Norwegian Wood dalam Kata dan Gerak
Norwegian Wood dalam Kata dan Gerak oleh Fanny Chotimah |
“ | She has lost the love of her life. He is about to lose the love of his life |
” |
Sesosok lelaki mengenakan kaos oblong duduk berselonjor, satu kakinya ditekuk, ia tengah menghisap sebatang rokok, asapnya membubung memanggil ingatan-ingatan masa lalu, ia disoroti sinar lampu dari atas panggung. Gerak tubuhnya menyiratkan kegelisahan berkecamuk dengan deru gemuruh suara pesawat yang suaranya semakin lama semakin memekikkan telinga. Lampu pun padam.
Ilustrasi di atas merupakan adegan pembuka repertoar berjudul “Without Stars” (45 menit) dari James Cousins Company kelompok tari kontemporer asal Inggris. Pertunjukan ini dihelat pada 29 Oktober 2014 bertempat di Teater Besar ISI Solo, dan Cultural Hall Sekolah Ciputra Surabaya pada 1-2 November 2014. Lelaki itu bernama Toru Watanabe karakter utama dalam novel laris berjudul Norwegian Wood (1987) karya novelis ternama Jepang Haruki Murakami. Rupanya hubungan percintaan dengan segala intrik dan kerumitan karakter yang dikisahkan dalam novel tersebut, menginspirasi James Cousins sebagai koreografer untuk mengeksplorasinya menjadi sebuah karya tari.
Ketika lampu panggung kembali menyala adegan berlanjut, seorang penari masuk, lelaki bertubuh semampai mengenakan kostum ketat berwarna hitam. Ia seperti arwah yang tidak sanggup pergi, mungkin ia arwah Kizuki sahabat Toru Watanabe yang mengakhiri hidupnya sendiri diusia 17 tahun. Kizuki kekasih Naoko, perempuan yang dicintai Toru Watanabe. Kedua penari lelaki itu saling menatap, mencoba menangkap kehadiran satu sama lain. Toru Watanabe dan arwah Kizuki merupakan masa kini. Lalu seorang penari yang ketiga, lelaki berkaos oblong masuk panggung bergabung. Ia mendekati Toru Watanabe meraih tangannya dan menari. Ia sosok Kizuki ketika masih hidup, ia merupakan masa lalu. Narasi karya tari ini bersetia pada narasi novel aslinya, dimana Toru Watanabe dewasa menuturkan kembali kenangan percintaan masa mudanya. Sehingga terkadang masa kini dan masa lalu berkelindan satu sama lain.

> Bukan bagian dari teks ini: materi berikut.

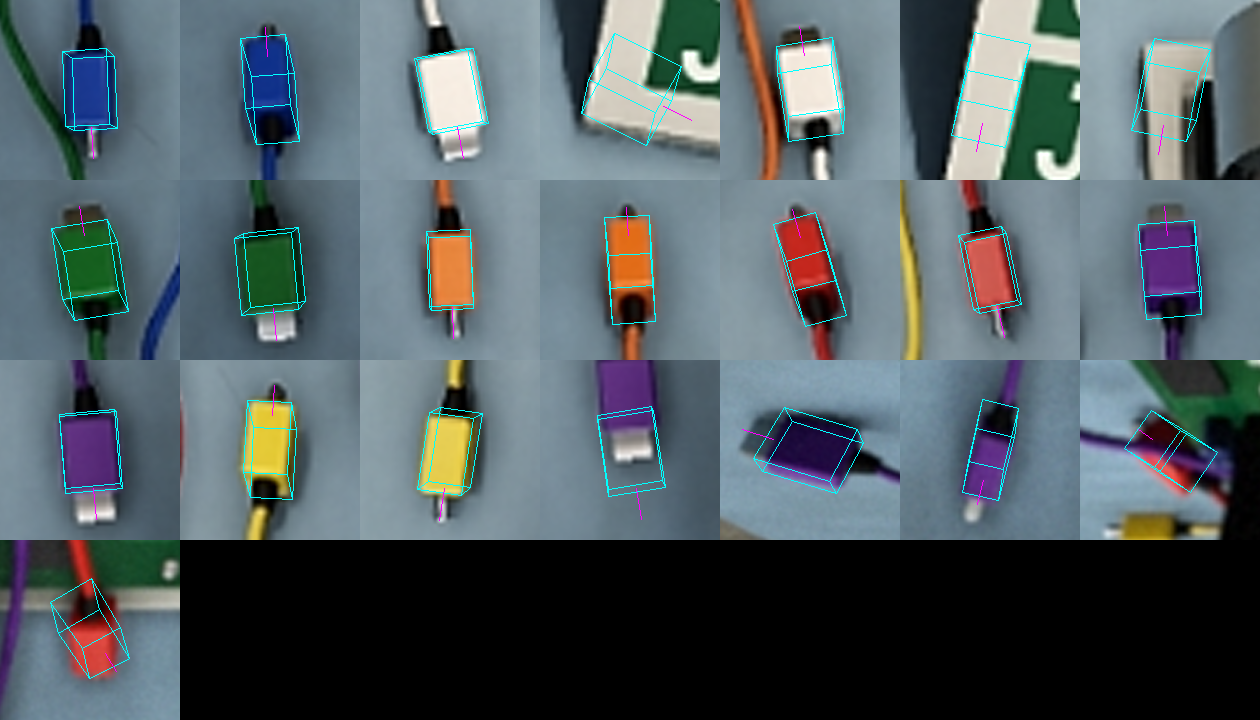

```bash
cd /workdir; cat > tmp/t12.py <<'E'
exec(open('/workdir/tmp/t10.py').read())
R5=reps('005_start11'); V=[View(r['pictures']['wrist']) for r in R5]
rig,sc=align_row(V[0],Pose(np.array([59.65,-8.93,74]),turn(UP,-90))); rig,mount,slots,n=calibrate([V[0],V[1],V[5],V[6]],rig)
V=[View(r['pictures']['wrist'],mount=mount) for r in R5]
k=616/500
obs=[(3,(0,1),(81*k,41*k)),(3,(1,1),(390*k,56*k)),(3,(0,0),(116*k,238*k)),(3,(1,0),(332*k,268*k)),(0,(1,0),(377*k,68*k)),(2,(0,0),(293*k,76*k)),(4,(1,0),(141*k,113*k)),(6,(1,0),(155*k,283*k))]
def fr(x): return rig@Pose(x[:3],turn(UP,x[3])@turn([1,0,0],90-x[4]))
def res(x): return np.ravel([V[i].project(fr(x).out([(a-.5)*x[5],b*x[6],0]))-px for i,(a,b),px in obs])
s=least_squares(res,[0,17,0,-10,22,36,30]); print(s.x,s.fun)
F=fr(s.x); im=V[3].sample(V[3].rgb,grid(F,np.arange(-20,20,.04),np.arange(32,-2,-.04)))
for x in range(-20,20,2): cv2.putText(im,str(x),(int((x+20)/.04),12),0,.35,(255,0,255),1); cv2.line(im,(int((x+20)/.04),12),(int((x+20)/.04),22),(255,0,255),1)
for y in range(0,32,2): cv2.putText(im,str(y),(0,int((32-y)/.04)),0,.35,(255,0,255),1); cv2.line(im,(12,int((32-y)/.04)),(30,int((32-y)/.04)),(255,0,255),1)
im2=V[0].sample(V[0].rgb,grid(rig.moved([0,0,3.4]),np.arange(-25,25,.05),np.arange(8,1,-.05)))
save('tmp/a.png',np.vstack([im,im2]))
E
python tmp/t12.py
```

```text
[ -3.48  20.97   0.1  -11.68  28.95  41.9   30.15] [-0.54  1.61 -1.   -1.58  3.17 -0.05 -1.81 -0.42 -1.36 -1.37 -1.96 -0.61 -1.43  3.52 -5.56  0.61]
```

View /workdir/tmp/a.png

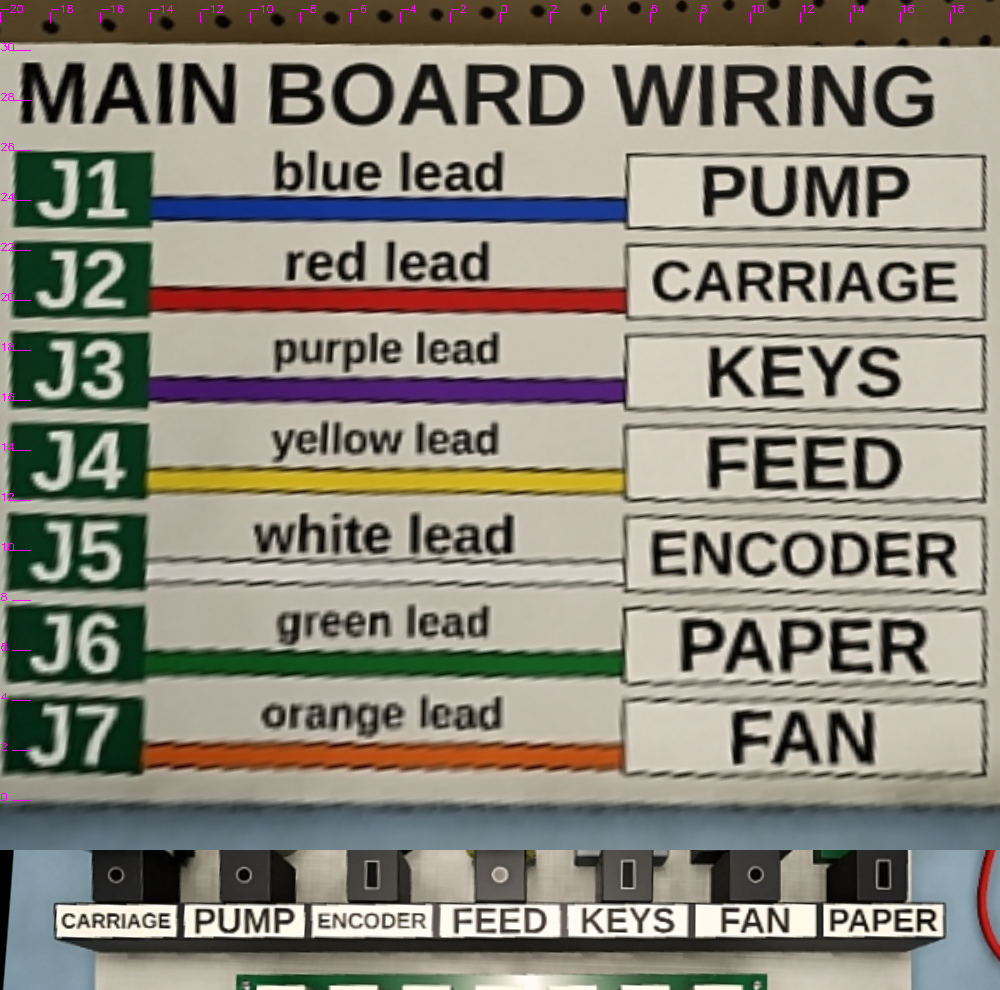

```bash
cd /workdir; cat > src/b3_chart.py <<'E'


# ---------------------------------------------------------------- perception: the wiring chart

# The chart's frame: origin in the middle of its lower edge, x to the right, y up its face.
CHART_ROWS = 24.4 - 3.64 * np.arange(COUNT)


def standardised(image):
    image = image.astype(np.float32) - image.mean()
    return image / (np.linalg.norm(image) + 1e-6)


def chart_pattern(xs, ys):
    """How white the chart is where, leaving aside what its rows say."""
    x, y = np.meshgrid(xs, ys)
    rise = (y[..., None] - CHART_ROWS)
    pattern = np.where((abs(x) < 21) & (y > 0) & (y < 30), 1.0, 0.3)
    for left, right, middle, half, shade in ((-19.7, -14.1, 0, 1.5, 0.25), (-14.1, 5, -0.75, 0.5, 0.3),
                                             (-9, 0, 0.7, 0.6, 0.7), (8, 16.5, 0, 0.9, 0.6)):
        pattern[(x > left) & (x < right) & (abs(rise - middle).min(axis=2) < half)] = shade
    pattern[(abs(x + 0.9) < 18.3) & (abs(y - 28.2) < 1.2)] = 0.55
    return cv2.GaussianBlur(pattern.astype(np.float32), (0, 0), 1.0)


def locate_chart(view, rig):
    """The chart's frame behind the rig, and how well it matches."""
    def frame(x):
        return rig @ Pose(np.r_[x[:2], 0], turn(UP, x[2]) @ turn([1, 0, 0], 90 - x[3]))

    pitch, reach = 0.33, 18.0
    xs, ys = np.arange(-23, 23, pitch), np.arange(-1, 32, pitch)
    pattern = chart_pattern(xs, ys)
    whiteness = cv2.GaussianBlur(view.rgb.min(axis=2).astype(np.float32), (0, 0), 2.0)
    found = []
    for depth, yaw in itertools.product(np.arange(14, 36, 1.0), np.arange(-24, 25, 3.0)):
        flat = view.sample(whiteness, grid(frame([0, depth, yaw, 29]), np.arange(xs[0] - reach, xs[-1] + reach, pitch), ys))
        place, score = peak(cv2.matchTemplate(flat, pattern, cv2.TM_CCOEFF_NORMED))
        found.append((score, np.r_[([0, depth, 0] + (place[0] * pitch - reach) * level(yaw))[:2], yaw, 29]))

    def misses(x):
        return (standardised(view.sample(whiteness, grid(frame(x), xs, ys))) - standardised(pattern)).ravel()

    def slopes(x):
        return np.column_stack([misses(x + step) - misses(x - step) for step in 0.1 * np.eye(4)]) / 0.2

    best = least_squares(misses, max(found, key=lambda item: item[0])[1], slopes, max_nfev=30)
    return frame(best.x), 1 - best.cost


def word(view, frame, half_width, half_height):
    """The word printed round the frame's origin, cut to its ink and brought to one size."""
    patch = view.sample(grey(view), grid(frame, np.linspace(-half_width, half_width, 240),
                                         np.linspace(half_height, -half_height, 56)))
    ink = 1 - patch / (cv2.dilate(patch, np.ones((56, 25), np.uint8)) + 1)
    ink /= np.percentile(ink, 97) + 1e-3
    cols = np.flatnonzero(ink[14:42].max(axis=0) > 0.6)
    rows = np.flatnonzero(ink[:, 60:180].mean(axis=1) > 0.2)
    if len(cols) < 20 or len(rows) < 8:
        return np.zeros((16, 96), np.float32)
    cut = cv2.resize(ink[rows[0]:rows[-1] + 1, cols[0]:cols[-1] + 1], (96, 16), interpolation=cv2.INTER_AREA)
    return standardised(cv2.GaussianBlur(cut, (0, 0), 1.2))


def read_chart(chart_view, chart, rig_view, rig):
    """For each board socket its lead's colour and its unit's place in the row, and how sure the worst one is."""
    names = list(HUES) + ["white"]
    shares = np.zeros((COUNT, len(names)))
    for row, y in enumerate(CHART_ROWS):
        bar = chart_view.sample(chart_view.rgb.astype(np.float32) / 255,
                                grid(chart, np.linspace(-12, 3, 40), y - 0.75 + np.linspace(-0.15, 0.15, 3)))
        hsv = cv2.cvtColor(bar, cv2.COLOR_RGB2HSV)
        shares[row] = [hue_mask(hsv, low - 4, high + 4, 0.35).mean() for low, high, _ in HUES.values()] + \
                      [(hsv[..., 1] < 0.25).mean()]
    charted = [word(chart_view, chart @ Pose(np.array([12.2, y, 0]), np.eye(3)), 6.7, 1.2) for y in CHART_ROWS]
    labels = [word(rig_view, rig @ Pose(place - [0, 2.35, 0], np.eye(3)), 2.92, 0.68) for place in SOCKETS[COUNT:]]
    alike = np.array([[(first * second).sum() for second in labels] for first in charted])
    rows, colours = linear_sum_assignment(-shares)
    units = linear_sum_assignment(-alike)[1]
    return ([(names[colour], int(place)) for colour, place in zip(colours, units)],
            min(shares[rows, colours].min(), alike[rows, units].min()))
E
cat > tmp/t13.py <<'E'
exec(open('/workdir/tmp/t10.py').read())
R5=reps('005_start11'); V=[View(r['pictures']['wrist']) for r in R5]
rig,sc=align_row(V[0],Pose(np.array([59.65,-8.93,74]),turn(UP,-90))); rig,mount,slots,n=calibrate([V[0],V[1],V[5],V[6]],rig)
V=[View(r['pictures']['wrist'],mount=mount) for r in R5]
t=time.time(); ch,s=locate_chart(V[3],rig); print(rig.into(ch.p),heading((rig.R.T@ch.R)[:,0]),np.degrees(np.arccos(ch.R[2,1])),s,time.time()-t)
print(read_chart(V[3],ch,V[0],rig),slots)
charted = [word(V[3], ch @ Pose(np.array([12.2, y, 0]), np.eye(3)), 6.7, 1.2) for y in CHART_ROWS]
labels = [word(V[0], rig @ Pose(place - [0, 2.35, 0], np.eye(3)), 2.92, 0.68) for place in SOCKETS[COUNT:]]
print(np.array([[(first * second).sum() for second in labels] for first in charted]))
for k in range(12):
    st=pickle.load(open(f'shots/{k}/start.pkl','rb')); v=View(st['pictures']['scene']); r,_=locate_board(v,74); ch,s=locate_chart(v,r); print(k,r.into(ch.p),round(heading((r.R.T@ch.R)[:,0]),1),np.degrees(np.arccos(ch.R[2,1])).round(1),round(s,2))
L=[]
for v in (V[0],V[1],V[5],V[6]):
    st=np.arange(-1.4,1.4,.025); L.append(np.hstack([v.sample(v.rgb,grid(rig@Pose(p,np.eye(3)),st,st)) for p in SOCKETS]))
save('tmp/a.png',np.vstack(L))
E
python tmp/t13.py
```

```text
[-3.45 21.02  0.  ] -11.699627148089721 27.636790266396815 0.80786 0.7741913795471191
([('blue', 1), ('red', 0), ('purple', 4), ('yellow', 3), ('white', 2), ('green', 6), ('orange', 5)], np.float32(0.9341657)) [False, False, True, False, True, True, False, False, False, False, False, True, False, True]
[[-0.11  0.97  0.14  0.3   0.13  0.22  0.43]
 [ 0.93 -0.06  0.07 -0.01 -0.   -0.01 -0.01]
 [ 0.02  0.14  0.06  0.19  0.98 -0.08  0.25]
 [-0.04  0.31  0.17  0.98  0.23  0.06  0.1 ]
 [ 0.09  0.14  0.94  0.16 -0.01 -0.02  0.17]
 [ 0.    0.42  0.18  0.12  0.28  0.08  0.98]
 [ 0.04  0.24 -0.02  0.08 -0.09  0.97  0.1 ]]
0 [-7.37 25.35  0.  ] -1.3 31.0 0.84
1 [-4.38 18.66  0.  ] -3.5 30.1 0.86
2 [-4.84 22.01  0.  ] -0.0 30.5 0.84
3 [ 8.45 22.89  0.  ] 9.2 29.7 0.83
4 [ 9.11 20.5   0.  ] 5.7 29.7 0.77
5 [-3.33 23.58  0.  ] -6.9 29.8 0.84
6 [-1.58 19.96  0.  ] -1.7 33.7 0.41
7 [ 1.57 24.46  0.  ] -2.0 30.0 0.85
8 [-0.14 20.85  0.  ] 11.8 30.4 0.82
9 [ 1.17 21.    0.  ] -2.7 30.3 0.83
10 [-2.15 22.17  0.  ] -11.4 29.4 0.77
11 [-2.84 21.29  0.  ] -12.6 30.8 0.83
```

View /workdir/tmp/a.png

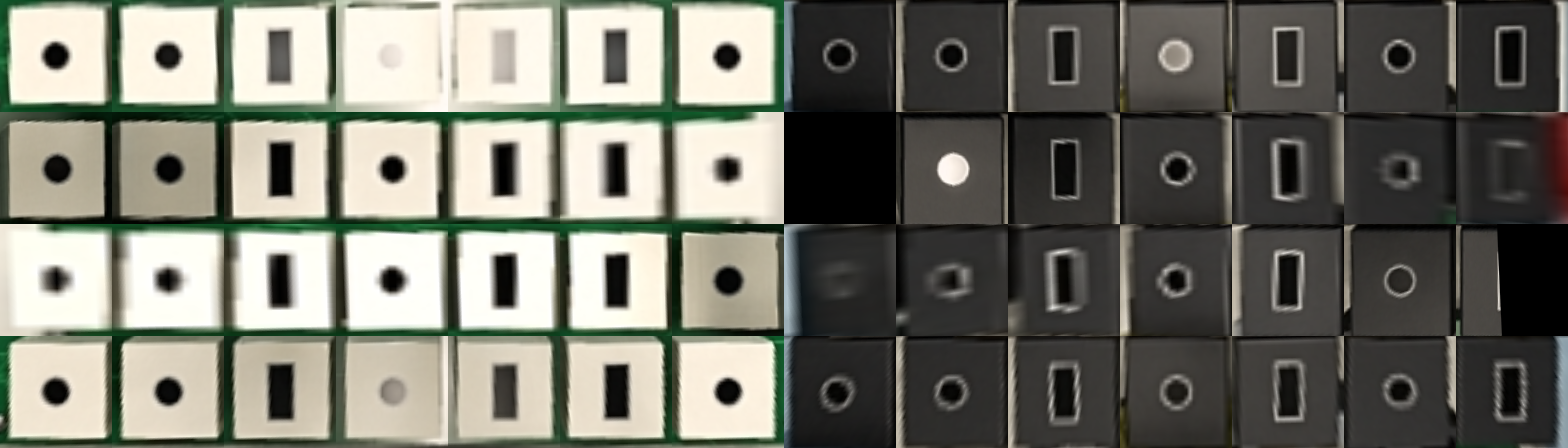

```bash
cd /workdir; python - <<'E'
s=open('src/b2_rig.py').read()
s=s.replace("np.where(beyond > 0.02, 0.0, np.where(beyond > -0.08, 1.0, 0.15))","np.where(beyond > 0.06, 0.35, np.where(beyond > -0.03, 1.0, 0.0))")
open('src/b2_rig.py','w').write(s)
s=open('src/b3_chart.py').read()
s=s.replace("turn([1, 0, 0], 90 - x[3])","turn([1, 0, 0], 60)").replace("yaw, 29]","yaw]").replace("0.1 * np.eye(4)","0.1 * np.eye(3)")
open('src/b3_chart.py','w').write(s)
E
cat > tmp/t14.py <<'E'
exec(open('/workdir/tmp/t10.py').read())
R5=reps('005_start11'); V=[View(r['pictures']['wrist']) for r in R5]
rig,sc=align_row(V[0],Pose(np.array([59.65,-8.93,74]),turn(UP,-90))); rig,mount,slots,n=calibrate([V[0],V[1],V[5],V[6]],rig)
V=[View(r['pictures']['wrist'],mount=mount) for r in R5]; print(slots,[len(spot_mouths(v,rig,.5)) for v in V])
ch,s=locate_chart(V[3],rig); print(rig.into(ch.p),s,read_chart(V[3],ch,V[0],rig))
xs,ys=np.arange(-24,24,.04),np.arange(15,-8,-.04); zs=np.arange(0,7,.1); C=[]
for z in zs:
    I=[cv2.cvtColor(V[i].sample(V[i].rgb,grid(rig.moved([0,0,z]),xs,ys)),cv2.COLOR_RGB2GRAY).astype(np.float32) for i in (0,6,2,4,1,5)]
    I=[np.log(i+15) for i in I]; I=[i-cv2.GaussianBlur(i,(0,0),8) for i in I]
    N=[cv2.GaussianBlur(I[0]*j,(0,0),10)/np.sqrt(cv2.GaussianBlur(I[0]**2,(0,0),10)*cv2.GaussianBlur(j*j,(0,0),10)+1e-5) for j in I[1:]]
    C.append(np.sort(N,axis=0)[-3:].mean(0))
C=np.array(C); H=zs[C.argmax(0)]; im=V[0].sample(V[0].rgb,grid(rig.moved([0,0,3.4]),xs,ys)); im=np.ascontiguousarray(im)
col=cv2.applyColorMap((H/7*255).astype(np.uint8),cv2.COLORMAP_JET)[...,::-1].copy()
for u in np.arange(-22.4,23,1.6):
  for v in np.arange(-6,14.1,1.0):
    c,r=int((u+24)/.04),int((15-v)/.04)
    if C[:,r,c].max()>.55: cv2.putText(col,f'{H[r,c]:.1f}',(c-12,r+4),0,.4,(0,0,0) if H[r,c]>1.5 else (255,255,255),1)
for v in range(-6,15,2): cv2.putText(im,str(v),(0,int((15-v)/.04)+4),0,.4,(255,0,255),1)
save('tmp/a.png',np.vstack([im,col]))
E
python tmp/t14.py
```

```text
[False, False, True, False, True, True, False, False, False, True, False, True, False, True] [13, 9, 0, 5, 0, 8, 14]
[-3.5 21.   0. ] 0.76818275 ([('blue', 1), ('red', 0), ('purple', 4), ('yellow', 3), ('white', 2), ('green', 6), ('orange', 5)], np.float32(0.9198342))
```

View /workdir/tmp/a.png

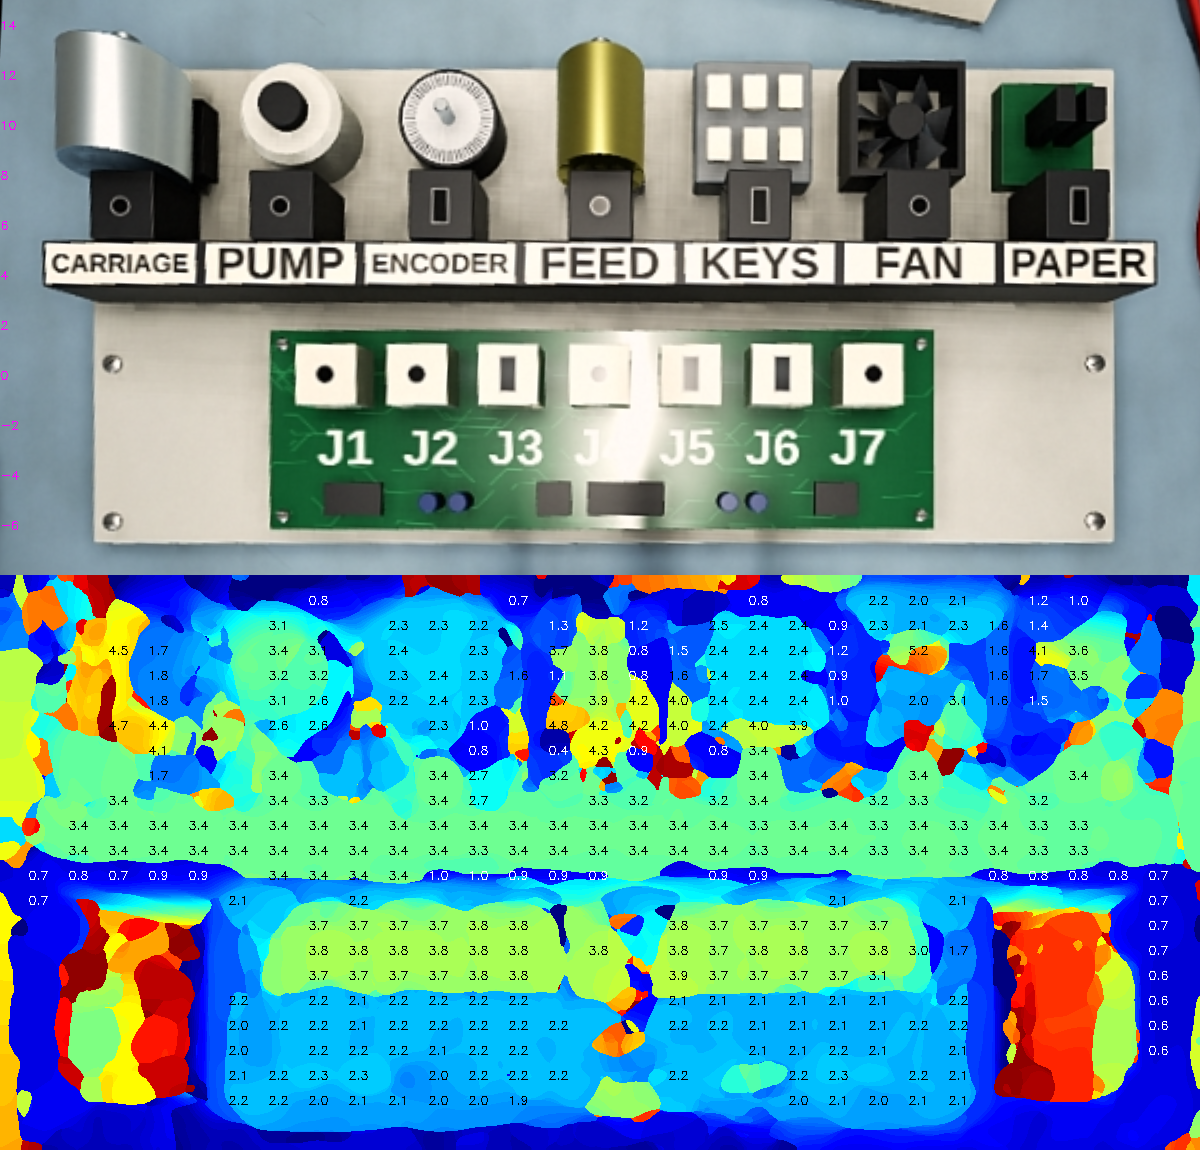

Sorot cahaya beralih dari samping kiri panggung, membentuk semacam lorong ingatan. Naoko masuk mengenakan dress berkerah tanpa lengan model 60-an. Ia mendekati Toru Watanabe dan Kizuki, ketiganya berdekatan lantas saling meraih, menjauh, berlekatan dalam detail gerakan tarian dengan tempo yang tak begitu cepat. Sehingga kita bisa menyaksikan emosi itu, kesedihan, kehampaan, dan cinta yang tengah bergejolak dibuat sedemikian intens. Arwah Kizuki tidak menari, ia hanya berdiri menyaksikan seperti bayangan. Tari kontemporer memang mengandalkan energi dan emosi dari dalam tubuh yang membuat gerakan menjadi sangat personal. Kebebasan gerakan membuat tubuh bebas berimprovisasi. Musik pengiring lagu “You Always Hurt The One You Love” oleh The Mills Brother membangkitkan kegetiran tersendiri. Entah merupakan pilihan yang disadari atau tidak oleh James Cousin, ia meniadakan lagu “Norwegian Wood” dari The Beatles. Lagu kesukaan Naoko, lagu yang mengingatkan Toru Watanabe untuk kembali mengenang Naoko. Lagu yang dipilih Haruki Murakami sebagai judul novel. Pilihan repertoar musik lainnya, gesekan Cello dari Sophie Gledhill dan biola oleh Rebecca Hopkin menjaga tone pertunjukan tetap muram dan intens. Tercipta nuansa dunia yang kelam di mana tak tampak lagi bintang-bintang di langit. Nuansa yang berbeda dengan pilihan lagu-lagu Haruki Murakami dalam novelnya, yang memilih lagu-lagu seperti di antaranya The Beatles, Billy Joel, Bill Evans menciptakan tone yang meski muram terkadang masih memunculkan humor, satir dan pernik dunia anak muda pada masanya.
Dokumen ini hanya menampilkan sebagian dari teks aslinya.